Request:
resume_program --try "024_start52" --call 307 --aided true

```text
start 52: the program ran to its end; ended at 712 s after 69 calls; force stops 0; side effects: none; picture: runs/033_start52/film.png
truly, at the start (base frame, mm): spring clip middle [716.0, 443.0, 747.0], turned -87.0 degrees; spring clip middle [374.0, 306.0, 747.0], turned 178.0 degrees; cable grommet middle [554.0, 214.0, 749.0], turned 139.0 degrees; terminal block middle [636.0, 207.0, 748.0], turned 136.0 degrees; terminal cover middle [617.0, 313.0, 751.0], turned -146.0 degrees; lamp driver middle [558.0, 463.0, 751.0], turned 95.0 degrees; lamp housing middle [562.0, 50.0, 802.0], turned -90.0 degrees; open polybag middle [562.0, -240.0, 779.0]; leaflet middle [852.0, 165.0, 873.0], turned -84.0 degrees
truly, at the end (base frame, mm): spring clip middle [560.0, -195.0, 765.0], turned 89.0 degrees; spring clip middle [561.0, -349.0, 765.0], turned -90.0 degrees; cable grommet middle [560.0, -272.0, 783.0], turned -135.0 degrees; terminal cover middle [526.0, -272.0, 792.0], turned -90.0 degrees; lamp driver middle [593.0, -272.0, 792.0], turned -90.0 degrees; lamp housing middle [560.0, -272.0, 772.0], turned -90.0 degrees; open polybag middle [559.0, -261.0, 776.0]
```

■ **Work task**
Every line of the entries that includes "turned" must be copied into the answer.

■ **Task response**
truly, at the start (base frame, mm): spring clip middle [716.0, 443.0, 747.0], turned -87.0 degrees; spring clip middle [374.0, 306.0, 747.0], turned 178.0 degrees; cable grommet middle [554.0, 214.0, 749.0], turned 139.0 degrees; terminal block middle [636.0, 207.0, 748.0], turned 136.0 degrees; terminal cover middle [617.0, 313.0, 751.0], turned -146.0 degrees; lamp driver middle [558.0, 463.0, 751.0], turned 95.0 degrees; lamp housing middle [562.0, 50.0, 802.0], turned -90.0 degrees; open polybag middle [562.0, -240.0, 779.0]; leaflet middle [852.0, 165.0, 873.0], turned -84.0 degrees
truly, at the end (base frame, mm): spring clip middle [560.0, -195.0, 765.0], turned 89.0 degrees; spring clip middle [561.0, -349.0, 765.0], turned -90.0 degrees; cable grommet middle [560.0, -272.0, 783.0], turned -135.0 degrees; terminal cover middle [526.0, -272.0, 792.0], turned -90.0 degrees; lamp driver middle [593.0, -272.0, 792.0], turned -90.0 degrees; lamp housing middle [560.0, -272.0, 772.0], turned -90.0 degrees; open polybag middle [559.0, -261.0, 776.0]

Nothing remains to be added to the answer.